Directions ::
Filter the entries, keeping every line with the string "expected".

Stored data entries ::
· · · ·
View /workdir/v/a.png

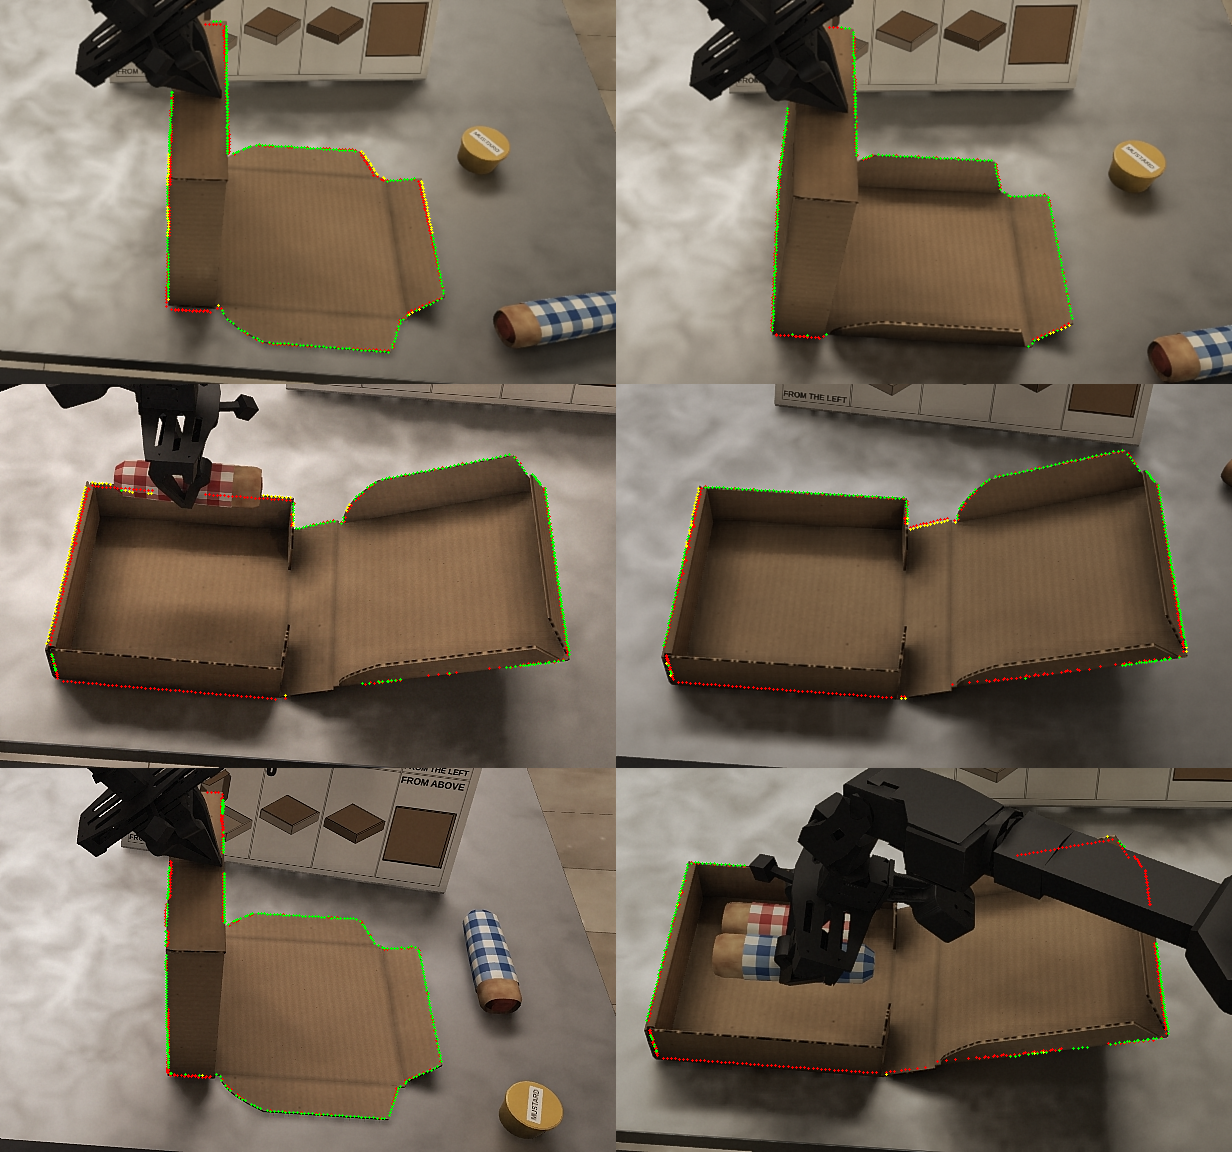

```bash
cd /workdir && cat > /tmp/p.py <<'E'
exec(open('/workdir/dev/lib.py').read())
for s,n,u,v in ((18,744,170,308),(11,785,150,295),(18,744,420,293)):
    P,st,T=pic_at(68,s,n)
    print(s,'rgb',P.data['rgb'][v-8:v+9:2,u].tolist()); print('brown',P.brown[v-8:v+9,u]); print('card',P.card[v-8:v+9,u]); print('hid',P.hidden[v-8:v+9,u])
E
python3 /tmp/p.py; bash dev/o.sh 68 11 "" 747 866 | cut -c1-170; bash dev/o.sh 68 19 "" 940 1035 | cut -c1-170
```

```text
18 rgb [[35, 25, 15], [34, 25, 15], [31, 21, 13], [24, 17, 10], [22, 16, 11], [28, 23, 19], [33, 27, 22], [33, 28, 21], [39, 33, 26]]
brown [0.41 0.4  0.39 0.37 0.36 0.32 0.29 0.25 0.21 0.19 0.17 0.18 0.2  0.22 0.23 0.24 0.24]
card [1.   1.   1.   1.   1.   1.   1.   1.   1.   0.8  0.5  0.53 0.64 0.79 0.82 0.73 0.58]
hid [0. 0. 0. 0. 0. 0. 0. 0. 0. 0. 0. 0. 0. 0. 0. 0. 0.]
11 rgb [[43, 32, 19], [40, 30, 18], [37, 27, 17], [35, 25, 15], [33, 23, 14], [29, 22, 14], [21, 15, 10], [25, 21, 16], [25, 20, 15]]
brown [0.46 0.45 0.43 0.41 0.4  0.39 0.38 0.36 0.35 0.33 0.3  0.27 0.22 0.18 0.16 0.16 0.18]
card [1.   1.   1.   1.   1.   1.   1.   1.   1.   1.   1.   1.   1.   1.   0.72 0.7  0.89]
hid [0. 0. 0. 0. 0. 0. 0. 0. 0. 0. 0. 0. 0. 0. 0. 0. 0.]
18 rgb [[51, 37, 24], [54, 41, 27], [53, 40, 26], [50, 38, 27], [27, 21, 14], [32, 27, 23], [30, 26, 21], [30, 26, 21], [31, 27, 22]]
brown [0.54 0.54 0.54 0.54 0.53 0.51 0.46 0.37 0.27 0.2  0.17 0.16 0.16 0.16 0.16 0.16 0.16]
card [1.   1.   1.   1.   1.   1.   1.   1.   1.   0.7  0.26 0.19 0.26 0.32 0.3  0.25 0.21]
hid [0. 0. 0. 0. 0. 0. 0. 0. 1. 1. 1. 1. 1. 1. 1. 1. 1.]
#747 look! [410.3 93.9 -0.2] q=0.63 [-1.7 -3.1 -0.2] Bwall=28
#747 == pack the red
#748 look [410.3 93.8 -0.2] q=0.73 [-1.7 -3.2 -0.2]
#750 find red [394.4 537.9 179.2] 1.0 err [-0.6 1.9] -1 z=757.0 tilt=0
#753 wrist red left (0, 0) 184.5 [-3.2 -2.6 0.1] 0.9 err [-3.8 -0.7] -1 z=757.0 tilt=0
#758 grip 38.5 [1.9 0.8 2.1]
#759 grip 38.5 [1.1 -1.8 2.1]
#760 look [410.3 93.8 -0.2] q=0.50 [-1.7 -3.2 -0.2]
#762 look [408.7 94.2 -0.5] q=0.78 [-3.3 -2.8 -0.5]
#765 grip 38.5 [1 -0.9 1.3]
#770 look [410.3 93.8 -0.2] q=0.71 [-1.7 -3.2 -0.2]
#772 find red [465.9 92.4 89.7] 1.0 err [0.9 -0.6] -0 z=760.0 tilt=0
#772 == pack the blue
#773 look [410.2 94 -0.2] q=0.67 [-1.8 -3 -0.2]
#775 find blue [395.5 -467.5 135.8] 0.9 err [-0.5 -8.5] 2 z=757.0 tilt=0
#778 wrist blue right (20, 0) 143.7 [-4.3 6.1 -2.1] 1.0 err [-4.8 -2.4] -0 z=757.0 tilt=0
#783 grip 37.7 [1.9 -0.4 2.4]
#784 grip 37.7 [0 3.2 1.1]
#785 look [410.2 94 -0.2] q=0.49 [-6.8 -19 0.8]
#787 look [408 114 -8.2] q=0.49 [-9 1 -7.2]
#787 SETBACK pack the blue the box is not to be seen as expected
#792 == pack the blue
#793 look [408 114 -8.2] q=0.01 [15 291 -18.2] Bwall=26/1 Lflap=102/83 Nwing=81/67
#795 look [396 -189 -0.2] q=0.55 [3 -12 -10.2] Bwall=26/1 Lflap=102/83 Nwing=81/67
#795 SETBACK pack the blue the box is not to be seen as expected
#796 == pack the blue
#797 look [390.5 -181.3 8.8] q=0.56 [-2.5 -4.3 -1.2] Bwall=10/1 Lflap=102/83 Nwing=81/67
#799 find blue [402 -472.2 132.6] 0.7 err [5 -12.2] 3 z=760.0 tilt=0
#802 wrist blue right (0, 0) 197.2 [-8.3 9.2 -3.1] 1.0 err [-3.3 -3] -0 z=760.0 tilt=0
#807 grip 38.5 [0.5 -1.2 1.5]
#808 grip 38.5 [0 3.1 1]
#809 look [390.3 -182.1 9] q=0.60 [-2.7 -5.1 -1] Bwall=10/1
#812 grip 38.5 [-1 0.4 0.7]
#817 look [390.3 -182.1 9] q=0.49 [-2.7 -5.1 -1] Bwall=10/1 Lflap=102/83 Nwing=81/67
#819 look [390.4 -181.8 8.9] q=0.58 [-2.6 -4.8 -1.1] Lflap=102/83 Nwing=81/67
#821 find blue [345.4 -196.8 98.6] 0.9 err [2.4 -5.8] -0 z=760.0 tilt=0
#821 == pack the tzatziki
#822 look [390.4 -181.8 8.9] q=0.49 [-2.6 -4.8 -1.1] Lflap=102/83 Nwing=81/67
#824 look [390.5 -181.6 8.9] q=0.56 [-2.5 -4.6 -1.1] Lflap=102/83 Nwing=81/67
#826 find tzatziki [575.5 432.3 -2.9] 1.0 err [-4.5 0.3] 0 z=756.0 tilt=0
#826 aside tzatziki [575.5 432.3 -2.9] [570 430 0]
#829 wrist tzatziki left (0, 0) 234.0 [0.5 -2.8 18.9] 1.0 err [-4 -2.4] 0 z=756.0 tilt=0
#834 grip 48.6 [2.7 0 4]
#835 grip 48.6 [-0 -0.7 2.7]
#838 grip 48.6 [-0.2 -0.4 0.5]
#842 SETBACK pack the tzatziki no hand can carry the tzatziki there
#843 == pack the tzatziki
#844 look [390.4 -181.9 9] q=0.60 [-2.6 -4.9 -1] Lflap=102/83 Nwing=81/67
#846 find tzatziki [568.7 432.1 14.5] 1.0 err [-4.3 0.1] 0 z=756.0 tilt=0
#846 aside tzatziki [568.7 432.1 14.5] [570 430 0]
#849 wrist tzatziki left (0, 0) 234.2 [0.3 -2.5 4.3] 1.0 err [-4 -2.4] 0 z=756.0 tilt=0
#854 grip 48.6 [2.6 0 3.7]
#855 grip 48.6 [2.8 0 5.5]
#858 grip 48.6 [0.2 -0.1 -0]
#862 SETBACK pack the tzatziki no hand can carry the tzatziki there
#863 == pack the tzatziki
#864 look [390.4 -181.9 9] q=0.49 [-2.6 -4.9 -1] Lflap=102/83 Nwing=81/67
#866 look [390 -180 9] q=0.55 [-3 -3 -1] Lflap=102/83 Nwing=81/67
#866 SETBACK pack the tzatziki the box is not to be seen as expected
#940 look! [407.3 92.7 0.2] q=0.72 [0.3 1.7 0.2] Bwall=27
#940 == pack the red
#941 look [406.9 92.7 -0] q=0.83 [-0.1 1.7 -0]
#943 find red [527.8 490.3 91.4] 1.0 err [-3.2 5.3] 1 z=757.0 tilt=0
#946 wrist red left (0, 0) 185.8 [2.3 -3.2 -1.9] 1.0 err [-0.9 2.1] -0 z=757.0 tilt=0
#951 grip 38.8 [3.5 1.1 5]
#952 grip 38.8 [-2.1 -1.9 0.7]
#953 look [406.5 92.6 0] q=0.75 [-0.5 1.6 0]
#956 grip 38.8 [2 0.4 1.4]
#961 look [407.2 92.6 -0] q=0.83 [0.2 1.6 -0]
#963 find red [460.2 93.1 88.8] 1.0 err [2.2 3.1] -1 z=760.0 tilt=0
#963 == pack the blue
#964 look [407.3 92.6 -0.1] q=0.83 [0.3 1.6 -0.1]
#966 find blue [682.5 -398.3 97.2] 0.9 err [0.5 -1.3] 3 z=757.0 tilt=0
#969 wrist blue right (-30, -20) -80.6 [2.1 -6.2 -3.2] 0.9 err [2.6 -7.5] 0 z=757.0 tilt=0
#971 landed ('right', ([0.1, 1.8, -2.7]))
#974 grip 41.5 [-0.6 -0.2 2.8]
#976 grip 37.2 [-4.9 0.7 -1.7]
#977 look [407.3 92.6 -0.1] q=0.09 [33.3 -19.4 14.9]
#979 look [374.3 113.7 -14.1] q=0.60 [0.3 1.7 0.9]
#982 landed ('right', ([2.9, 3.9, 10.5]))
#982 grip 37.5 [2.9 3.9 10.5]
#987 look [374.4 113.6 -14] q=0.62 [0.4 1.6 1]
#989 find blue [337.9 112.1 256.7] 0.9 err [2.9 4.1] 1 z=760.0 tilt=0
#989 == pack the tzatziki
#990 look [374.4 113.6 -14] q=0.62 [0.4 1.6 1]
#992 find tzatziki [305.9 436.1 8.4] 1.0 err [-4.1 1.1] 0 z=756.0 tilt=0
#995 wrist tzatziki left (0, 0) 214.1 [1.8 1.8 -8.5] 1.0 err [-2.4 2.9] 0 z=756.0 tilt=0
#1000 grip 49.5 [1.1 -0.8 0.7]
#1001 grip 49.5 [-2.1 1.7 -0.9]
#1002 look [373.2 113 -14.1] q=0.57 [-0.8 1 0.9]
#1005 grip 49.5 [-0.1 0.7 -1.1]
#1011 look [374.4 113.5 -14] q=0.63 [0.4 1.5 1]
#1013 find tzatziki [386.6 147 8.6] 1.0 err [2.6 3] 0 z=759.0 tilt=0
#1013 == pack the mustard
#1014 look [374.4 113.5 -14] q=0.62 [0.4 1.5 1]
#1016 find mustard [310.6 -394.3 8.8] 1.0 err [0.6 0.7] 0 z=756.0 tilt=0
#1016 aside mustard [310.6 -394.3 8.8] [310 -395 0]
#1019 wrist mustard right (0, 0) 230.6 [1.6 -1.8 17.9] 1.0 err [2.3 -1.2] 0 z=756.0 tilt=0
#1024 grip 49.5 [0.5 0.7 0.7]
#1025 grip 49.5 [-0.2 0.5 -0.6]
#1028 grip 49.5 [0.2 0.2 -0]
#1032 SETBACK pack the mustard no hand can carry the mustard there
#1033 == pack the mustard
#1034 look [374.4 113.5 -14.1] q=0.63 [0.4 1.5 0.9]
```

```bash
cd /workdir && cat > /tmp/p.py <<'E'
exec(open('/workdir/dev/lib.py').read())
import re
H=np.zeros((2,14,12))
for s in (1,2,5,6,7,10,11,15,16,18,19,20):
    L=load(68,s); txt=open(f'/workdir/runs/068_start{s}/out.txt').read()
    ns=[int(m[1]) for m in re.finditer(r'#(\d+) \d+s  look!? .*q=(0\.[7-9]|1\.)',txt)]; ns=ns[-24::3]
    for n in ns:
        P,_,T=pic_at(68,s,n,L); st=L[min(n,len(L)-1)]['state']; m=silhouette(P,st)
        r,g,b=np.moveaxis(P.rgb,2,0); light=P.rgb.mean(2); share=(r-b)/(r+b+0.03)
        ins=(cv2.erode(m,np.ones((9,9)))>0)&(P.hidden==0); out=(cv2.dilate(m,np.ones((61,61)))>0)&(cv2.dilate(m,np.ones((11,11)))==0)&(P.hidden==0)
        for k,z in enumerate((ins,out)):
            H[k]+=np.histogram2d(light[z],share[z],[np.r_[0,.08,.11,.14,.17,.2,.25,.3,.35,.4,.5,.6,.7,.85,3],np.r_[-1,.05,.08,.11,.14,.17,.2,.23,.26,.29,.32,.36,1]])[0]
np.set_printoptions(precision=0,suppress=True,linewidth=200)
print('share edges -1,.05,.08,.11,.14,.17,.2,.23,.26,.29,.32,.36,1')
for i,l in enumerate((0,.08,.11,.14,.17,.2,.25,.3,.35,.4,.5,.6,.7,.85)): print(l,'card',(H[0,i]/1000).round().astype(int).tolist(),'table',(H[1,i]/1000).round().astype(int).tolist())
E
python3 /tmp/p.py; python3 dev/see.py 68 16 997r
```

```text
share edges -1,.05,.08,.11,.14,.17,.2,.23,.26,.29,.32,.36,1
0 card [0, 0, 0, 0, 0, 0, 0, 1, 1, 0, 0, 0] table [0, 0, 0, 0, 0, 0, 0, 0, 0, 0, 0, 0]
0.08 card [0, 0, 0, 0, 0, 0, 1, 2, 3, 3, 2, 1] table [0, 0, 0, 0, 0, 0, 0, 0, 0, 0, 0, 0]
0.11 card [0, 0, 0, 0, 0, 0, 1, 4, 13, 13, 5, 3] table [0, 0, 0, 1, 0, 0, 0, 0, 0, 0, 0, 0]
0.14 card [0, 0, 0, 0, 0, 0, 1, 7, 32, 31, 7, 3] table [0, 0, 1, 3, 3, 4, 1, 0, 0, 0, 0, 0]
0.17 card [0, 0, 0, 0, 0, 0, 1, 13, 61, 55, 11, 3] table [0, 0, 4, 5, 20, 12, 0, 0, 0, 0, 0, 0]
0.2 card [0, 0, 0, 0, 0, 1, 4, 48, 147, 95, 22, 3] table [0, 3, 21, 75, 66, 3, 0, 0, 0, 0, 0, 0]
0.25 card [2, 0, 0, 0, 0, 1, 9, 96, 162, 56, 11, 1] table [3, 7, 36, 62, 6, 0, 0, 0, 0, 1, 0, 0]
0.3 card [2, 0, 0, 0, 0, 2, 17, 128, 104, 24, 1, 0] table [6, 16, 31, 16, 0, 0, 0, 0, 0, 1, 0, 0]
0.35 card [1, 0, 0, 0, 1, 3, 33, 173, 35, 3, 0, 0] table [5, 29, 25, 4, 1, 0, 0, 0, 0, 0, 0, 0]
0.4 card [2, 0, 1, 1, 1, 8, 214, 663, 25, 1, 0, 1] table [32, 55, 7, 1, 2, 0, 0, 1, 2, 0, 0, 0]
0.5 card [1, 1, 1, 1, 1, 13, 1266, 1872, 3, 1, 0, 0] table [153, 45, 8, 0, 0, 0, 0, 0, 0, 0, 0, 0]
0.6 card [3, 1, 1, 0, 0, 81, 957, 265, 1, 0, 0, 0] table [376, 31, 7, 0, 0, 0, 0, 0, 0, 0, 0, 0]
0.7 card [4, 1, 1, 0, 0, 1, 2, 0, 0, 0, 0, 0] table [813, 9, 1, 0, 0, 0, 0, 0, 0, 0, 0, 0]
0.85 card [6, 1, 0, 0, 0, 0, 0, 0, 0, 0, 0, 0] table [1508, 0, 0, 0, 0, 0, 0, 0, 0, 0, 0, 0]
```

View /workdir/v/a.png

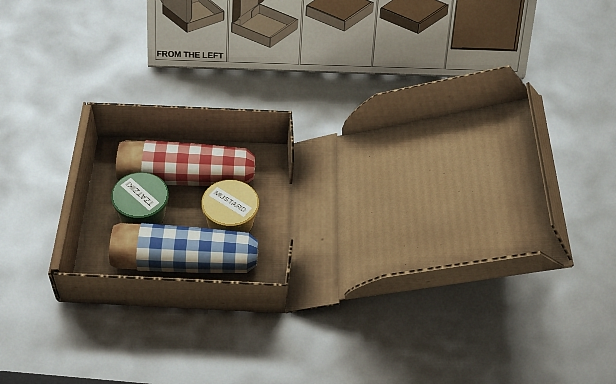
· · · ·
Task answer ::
#787 SETBACK pack the blue the box is not to be seen as expected
#795 SETBACK pack the blue the box is not to be seen as expected
#866 SETBACK pack the tzatziki the box is not to be seen as expected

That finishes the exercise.